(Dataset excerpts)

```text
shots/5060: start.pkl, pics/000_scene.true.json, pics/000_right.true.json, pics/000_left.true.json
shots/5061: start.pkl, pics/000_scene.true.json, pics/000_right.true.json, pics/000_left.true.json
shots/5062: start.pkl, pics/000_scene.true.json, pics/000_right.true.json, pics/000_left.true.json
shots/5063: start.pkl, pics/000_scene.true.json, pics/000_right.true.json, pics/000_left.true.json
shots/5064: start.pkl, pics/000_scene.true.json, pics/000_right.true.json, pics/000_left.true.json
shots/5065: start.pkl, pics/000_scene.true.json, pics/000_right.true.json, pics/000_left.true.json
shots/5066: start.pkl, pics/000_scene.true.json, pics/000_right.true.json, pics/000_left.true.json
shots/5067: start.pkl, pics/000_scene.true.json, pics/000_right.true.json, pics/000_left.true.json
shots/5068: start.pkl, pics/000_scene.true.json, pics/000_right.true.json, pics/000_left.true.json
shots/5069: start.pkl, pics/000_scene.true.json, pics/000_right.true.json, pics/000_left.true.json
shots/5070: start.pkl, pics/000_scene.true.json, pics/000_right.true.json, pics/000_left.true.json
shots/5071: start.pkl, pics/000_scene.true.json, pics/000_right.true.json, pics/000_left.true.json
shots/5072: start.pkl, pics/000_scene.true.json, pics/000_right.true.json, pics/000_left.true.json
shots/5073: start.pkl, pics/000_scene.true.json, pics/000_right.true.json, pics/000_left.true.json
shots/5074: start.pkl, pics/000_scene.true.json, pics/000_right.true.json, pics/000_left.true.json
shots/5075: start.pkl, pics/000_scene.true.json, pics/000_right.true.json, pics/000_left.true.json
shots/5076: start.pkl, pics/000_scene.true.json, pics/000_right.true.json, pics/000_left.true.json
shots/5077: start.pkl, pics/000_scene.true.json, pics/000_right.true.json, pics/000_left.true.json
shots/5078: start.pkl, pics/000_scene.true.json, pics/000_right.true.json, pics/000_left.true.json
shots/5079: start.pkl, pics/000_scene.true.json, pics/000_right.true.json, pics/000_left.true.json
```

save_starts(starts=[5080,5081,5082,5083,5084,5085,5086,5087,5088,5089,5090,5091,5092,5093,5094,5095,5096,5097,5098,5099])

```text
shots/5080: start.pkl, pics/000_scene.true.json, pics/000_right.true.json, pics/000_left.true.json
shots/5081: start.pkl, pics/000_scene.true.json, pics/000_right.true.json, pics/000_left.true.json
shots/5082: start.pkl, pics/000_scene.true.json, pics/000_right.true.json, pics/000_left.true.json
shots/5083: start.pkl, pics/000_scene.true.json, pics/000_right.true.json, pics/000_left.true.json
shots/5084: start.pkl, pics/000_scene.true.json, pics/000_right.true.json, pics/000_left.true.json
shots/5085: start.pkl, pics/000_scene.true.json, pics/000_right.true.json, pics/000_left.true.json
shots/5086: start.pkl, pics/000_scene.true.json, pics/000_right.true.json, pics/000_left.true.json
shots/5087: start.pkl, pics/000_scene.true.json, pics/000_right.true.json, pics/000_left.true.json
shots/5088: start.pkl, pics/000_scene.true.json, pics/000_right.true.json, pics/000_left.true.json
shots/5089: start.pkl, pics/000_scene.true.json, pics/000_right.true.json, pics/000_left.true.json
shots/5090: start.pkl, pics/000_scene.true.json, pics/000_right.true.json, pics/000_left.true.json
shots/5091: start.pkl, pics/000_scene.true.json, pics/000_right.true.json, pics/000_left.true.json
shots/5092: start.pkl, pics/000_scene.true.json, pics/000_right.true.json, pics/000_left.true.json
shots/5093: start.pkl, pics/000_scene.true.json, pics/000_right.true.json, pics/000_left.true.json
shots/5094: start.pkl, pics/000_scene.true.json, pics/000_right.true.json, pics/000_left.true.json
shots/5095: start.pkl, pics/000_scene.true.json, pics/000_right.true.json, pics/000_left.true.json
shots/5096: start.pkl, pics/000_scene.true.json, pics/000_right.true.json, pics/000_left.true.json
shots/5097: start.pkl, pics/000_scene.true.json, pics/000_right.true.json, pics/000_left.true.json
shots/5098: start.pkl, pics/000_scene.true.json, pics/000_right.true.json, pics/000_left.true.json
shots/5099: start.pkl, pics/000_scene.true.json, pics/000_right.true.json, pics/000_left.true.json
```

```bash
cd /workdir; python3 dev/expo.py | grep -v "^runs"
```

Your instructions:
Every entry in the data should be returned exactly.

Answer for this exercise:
```text
shots/5060: start.pkl, pics/000_scene.true.json, pics/000_right.true.json, pics/000_left.true.json
shots/5061: start.pkl, pics/000_scene.true.json, pics/000_right.true.json, pics/000_left.true.json
shots/5062: start.pkl, pics/000_scene.true.json, pics/000_right.true.json, pics/000_left.true.json
shots/5063: start.pkl, pics/000_scene.true.json, pics/000_right.true.json, pics/000_left.true.json
shots/5064: start.pkl, pics/000_scene.true.json, pics/000_right.true.json, pics/000_left.true.json
shots/5065: start.pkl, pics/000_scene.true.json, pics/000_right.true.json, pics/000_left.true.json
shots/5066: start.pkl, pics/000_scene.true.json, pics/000_right.true.json, pics/000_left.true.json
shots/5067: start.pkl, pics/000_scene.true.json, pics/000_right.true.json, pics/000_left.true.json
shots/5068: start.pkl, pics/000_scene.true.json, pics/000_right.true.json, pics/000_left.true.json
shots/5069: start.pkl, pics/000_scene.true.json, pics/000_right.true.json, pics/000_left.true.json
shots/5070: start.pkl, pics/000_scene.true.json, pics/000_right.true.json, pics/000_left.true.json
shots/5071: start.pkl, pics/000_scene.true.json, pics/000_right.true.json, pics/000_left.true.json
shots/5072: start.pkl, pics/000_scene.true.json, pics/000_right.true.json, pics/000_left.true.json
shots/5073: start.pkl, pics/000_scene.true.json, pics/000_right.true.json, pics/000_left.true.json
shots/5074: start.pkl, pics/000_scene.true.json, pics/000_right.true.json, pics/000_left.true.json
shots/5075: start.pkl, pics/000_scene.true.json, pics/000_right.true.json, pics/000_left.true.json
shots/5076: start.pkl, pics/000_scene.true.json, pics/000_right.true.json, pics/000_left.true.json
shots/5077: start.pkl, pics/000_scene.true.json, pics/000_right.true.json, pics/000_left.true.json
shots/5078: start.pkl, pics/000_scene.true.json, pics/000_right.true.json, pics/000_left.true.json
shots/5079: start.pkl, pics/000_scene.true.json, pics/000_right.true.json, pics/000_left.true.json
```

save_starts(starts=[5080,5081,5082,5083,5084,5085,5086,5087,5088,5089,5090,5091,5092,5093,5094,5095,5096,5097,5098,5099])

```text
shots/5080: start.pkl, pics/000_scene.true.json, pics/000_right.true.json, pics/000_left.true.json
shots/5081: start.pkl, pics/000_scene.true.json, pics/000_right.true.json, pics/000_left.true.json
shots/5082: start.pkl, pics/000_scene.true.json, pics/000_right.true.json, pics/000_left.true.json
shots/5083: start.pkl, pics/000_scene.true.json, pics/000_right.true.json, pics/000_left.true.json
shots/5084: start.pkl, pics/000_scene.true.json, pics/000_right.true.json, pics/000_left.true.json
shots/5085: start.pkl, pics/000_scene.true.json, pics/000_right.true.json, pics/000_left.true.json
shots/5086: start.pkl, pics/000_scene.true.json, pics/000_right.true.json, pics/000_left.true.json
shots/5087: start.pkl, pics/000_scene.true.json, pics/000_right.true.json, pics/000_left.true.json
shots/5088: start.pkl, pics/000_scene.true.json, pics/000_right.true.json, pics/000_left.true.json
shots/5089: start.pkl, pics/000_scene.true.json, pics/000_right.true.json, pics/000_left.true.json
shots/5090: start.pkl, pics/000_scene.true.json, pics/000_right.true.json, pics/000_left.true.json
shots/5091: start.pkl, pics/000_scene.true.json, pics/000_right.true.json, pics/000_left.true.json
shots/5092: start.pkl, pics/000_scene.true.json, pics/000_right.true.json, pics/000_left.true.json
shots/5093: start.pkl, pics/000_scene.true.json, pics/000_right.true.json, pics/000_left.true.json
shots/5094: start.pkl, pics/000_scene.true.json, pics/000_right.true.json, pics/000_left.true.json
shots/5095: start.pkl, pics/000_scene.true.json, pics/000_right.true.json, pics/000_left.true.json
shots/5096: start.pkl, pics/000_scene.true.json, pics/000_right.true.json, pics/000_left.true.json
shots/5097: start.pkl, pics/000_scene.true.json, pics/000_right.true.json, pics/000_left.true.json
shots/5098: start.pkl, pics/000_scene.true.json, pics/000_right.true.json, pics/000_left.true.json
shots/5099: start.pkl, pics/000_scene.true.json, pics/000_right.true.json, pics/000_left.true.json
```

```bash
cd /workdir; python3 dev/expo.py | grep -v "^runs"
```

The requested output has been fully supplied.